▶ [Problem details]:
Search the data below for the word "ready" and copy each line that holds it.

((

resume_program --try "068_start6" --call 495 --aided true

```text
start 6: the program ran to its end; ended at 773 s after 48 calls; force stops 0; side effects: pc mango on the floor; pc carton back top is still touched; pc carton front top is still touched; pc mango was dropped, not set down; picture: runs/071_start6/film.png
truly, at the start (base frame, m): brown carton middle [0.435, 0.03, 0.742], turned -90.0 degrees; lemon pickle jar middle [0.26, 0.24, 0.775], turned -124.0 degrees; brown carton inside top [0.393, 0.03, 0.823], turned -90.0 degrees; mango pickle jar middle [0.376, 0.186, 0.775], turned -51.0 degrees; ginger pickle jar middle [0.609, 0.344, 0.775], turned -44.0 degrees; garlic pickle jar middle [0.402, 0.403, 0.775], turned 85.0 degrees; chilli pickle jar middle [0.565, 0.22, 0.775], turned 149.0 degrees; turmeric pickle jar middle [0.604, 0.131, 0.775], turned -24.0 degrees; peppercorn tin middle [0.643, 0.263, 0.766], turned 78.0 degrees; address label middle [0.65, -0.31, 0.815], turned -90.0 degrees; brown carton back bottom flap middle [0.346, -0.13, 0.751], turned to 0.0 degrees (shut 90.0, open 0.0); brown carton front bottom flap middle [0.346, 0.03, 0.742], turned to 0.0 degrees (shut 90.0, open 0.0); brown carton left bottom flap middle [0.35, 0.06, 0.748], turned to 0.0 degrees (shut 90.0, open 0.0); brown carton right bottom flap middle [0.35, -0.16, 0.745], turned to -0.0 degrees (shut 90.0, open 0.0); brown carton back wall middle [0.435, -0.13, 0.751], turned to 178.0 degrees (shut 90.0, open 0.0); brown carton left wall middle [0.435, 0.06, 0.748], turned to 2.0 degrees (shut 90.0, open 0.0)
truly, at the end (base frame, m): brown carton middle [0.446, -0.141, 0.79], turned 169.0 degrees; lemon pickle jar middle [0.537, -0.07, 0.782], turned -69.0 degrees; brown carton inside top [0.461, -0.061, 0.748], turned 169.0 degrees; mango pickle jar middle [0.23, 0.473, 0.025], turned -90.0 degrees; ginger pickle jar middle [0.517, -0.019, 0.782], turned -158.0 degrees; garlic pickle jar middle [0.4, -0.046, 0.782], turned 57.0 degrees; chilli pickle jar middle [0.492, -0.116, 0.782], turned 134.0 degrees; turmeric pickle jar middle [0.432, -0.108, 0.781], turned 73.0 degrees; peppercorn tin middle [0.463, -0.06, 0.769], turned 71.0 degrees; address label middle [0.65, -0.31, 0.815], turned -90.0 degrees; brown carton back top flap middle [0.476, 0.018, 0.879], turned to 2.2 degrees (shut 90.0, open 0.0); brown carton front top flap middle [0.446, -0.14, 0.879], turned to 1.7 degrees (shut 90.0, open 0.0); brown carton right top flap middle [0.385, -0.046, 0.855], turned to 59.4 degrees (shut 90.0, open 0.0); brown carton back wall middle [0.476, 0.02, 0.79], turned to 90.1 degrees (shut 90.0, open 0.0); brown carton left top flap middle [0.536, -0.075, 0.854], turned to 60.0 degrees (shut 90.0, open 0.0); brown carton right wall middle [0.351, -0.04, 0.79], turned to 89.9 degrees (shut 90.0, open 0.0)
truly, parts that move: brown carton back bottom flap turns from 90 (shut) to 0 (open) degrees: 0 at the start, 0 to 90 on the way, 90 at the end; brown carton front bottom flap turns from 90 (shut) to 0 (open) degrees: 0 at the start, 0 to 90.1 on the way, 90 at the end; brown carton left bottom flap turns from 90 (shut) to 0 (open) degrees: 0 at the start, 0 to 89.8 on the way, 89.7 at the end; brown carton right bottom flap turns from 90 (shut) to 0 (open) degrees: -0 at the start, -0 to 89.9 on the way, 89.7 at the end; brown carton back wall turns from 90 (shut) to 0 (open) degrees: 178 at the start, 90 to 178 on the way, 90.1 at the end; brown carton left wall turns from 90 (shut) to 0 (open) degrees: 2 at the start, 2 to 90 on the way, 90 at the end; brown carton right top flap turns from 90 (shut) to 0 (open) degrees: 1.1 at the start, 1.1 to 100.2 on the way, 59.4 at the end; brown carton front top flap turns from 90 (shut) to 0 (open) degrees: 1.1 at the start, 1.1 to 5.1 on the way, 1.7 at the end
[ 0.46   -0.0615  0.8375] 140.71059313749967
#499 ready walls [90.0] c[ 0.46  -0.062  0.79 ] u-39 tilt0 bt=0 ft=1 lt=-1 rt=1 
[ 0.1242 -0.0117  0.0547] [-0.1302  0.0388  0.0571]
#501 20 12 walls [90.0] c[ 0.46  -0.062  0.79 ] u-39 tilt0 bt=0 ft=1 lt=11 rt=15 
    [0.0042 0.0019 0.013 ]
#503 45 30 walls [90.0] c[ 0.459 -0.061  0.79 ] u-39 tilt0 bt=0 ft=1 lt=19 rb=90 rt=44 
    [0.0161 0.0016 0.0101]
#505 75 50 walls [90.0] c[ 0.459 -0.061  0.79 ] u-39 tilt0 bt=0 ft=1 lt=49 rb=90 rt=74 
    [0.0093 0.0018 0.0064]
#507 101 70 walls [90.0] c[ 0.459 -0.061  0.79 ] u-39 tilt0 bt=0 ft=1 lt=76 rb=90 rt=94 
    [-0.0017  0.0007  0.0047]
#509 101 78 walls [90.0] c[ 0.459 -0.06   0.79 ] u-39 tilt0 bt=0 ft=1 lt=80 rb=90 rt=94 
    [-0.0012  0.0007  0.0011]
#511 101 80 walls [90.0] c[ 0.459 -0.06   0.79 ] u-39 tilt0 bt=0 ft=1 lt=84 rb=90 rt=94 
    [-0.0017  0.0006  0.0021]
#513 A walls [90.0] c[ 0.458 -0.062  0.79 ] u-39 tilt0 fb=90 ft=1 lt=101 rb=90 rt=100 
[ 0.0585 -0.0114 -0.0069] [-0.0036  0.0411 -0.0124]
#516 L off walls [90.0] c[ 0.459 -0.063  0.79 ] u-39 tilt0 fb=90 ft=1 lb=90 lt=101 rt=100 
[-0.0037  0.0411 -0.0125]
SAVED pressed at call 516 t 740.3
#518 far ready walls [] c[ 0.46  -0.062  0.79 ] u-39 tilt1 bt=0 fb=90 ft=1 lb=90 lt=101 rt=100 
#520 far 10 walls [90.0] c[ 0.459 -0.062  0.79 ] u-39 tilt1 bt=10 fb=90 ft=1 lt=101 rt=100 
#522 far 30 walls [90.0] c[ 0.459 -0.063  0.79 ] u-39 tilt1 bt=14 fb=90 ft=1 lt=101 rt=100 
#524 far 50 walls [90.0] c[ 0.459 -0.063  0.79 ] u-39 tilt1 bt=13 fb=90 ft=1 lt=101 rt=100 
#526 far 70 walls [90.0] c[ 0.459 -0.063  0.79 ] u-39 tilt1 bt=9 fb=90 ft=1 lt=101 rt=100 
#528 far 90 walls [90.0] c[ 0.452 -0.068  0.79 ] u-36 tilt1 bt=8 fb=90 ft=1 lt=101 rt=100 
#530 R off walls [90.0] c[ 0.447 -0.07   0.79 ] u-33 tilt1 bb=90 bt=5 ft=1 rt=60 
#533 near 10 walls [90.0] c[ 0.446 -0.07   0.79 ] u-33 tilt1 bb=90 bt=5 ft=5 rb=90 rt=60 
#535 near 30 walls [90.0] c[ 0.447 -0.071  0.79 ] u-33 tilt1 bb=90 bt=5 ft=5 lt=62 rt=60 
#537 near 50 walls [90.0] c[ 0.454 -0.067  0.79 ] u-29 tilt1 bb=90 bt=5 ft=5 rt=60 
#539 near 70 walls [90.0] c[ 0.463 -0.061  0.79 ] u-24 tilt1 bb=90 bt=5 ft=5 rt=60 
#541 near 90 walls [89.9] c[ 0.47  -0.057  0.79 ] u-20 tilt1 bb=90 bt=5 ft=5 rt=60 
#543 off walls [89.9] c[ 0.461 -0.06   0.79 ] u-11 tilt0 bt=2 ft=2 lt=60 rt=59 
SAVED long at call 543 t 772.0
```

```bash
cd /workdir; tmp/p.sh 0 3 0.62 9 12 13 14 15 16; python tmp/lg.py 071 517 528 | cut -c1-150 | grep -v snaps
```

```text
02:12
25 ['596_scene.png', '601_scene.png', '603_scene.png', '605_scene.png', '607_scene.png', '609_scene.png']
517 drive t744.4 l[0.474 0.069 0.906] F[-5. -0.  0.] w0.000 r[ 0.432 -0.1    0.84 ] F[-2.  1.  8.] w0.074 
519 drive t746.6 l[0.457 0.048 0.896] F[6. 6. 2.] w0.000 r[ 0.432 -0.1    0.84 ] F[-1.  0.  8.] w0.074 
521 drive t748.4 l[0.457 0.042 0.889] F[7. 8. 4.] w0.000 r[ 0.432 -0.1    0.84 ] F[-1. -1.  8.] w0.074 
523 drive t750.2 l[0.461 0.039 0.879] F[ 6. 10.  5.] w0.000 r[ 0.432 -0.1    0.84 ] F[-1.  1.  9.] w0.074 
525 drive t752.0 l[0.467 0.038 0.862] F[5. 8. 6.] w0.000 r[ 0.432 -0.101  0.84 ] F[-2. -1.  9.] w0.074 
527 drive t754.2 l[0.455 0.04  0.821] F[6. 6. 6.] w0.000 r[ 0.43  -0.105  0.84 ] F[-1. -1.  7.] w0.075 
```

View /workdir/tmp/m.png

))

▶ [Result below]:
#499 ready walls [90.0] c[ 0.46  -0.062  0.79 ] u-39 tilt0 bt=0 ft=1 lt=-1 rt=1 
#518 far ready walls [] c[ 0.46  -0.062  0.79 ] u-39 tilt1 bt=0 fb=90 ft=1 lb=90 lt=101 rt=100 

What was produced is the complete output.